Quatre cycles pleins.

25:00 puis 5 min de pause

Espace pour mettre en pause

Conseil de pause

7 pomodoros aujourd'hui

L'écran reste allumé pendant la session.

Un geste révèle les contrôles · Échap pour sortir

La méthode Pomodoro en deux minutes

Si l’anneau au-dessus se remplit pendant que vous lisez, vous avez déjà réussi l’étape qui fait échouer la plupart des journées de travail : commencer. S’il attend encore, lancez vos premières 25 minutes et revenez lire pendant la pause : cette page ne bougera pas. D’ici là, deux mots sur la méthode Pomodoro : elle est plus maligne qu’un simple compte à rebours.

Fin des années 1980, Francesco Cirillo est un étudiant italien incapable de rester sur ses bouquins plus de dix minutes. Il attrape un minuteur de cuisine en forme de tomate, se met au défi de tenir concentré jusqu’à la sonnerie, et gagne. La tomate (pomodoro, en italien) donnera son nom à la méthode.

Le principe n’a pas bougé depuis : 25 minutes de concentration sur une seule tâche, 5 minutes de pause, et une pause longue tous les quatre cycles. Si ça marche, ce n’est pas grâce à une vertu du chiffre 25 : trois mécanismes très concrets font le travail.

  • Démarrer devient facile. On n’attaque pas « le dossier », on attaque 25 minutes du dossier. Le cerveau signe tout de suite.
  • Les distractions ont un rendez-vous. Le message qui vibre, l’idée qui surgit, l’onglet qui appelle : tout attendra la pause.
  • La pause est prévue. Plus besoin de la voler en scrollant : elle arrive de toute façon, avec un début et une fin.

La technique Pomodoro ne vous rend pas plus concentré. Elle rend le premier pas presque trop facile.

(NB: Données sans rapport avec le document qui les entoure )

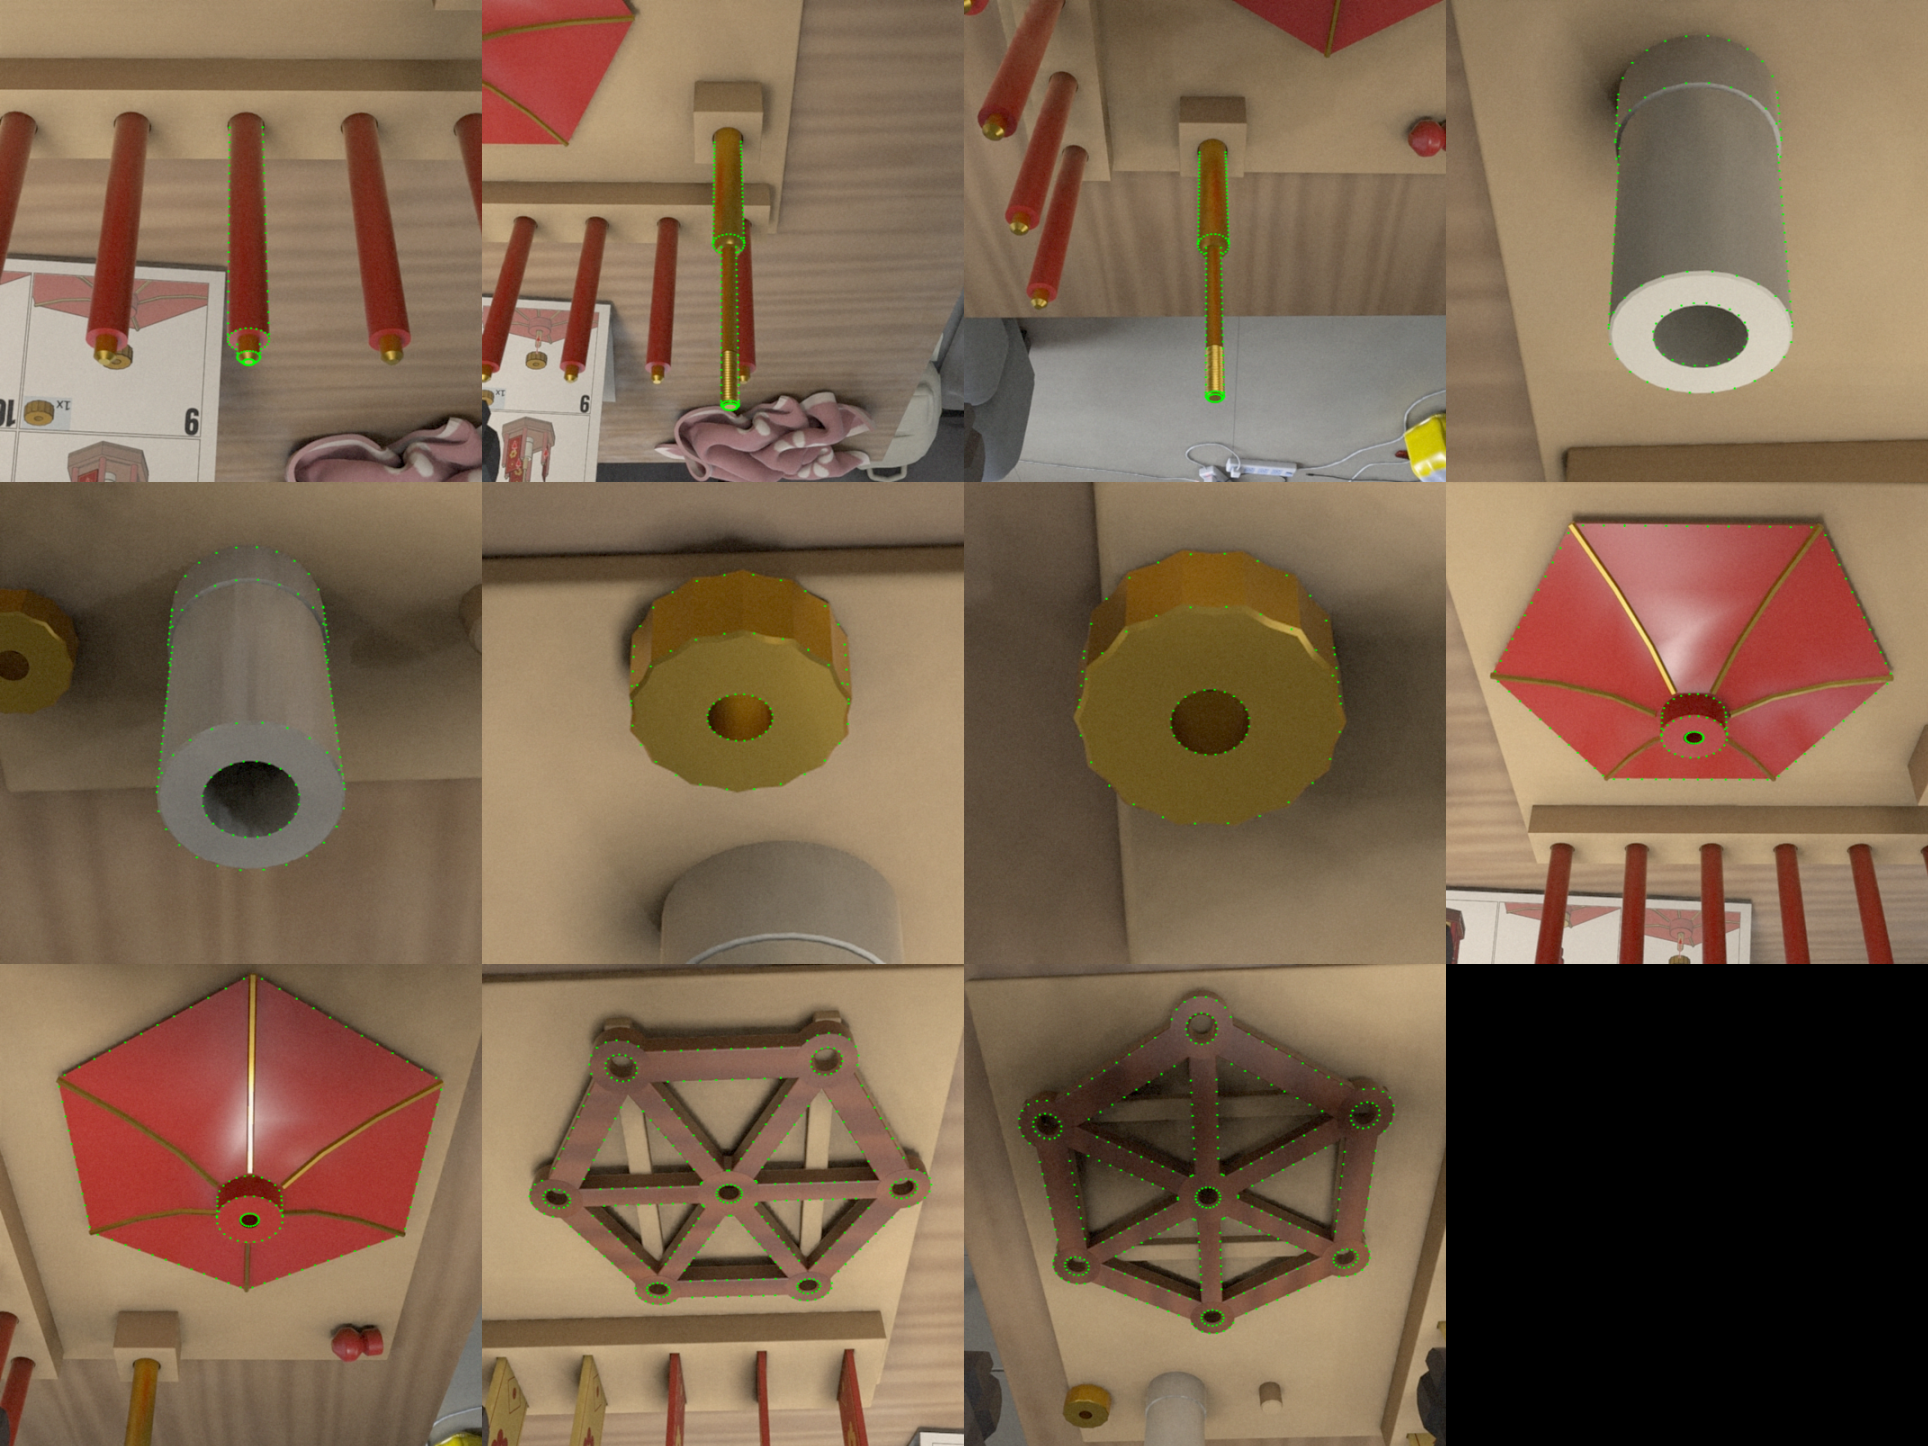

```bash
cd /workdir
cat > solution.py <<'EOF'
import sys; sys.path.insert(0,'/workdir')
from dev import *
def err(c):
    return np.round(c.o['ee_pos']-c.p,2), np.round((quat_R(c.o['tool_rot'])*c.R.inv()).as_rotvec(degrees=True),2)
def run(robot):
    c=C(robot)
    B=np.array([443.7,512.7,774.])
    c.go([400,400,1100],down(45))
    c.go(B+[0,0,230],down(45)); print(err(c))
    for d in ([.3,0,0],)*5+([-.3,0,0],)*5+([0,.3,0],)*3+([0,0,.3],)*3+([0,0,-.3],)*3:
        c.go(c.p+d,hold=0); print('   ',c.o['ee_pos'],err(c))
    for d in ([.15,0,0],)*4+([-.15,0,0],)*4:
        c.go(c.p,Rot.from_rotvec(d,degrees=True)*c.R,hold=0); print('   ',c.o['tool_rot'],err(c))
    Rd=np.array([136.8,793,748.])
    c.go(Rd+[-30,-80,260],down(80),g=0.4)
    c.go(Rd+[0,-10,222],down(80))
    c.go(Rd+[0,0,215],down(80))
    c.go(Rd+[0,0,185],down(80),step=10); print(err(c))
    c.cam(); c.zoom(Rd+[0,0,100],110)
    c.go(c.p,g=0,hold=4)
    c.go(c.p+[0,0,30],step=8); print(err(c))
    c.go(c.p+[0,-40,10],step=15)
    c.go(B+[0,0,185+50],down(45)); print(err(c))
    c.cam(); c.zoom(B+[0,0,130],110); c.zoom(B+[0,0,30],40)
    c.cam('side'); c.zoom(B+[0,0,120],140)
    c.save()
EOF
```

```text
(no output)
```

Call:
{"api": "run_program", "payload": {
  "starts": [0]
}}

25/5, 52/17, 90/20 : d’où sortent ces chiffres

Chacun des trois préréglages du timer a une origine, un terrain de jeu et un piège. Et pas besoin de me croire sur parole : ils sont là-haut, un clic suffit pour sentir la différence.

Pomodoro 25/5, le point de départ

Le réglage historique de Cirillo, celui du minuteur tomate. Son terrain :

  • les journées fragmentées : mails, admin, petites tâches qu’on enchaîne
  • les corvées repoussées depuis lundi : 25 minutes restent un ticket d’entrée acceptable
  • les révisions, où les pauses fréquentes laissent la mémoire respirer

Son piège : sonner pile quand vous étiez enfin dedans.

52/17, le rythme sorti des données

En 2014, DeskTime, un outil de suivi du temps, a regardé ses 10 % d’utilisateurs les plus productifs : 52 minutes de travail, puis 17 minutes de pause en moyenne (oui, dix-sept : les données ne font pas dans le chiffre rond). Le bon tempo de la rédaction, du code, des dossiers de fond : tout ce qui demande de l’élan.

En refaisant ses calculs en 2021, DeskTime a trouvé 112/26 : le chiffre parfait a la bougeotte, même chez ceux qui l’ont inventé.

Deep work 90/20, le bloc d’immersion

Les blocs de 90 minutes s’appuient sur les rythmes ultradiens, ces vagues de vigilance d’environ 90 à 120 minutes que le corps enchaîne toute la journée. L’idée : caler la session sur la vague, au lieu de ramer contre.

C’est le format des tâches qui demandent 20 minutes rien que pour charger le problème en tête (conception, écriture longue, apprentissage d’un sujet difficile). Une à deux sessions par jour suffisent : 90 minutes ne se décrètent pas à 16h30 un jour de petite forme.

RythmeFocus / pauseIdéal pourLe piège
25/525 min / 5 minDémarrer, tâches fragmentées, révisionsHacher l’élan
52/1752 min / 17 minRédaction, code, dossiers de fondZapper la pause de 17 min
90/2090 min / 20 minImmersion, conception, matinéesViser trop grand, trop tard

Et le gagnant est : personne. Une étude de 2025 a comparé des étudiants en 25/5, en pauses prises librement et en sessions coupées quand la concentration retombe d’elle-même : ni la fatigue, ni la motivation, ni le travail abattu n’ont départagé les groupes. Le meilleur rythme, c’est celui que vous tiendrez encore dans deux semaines.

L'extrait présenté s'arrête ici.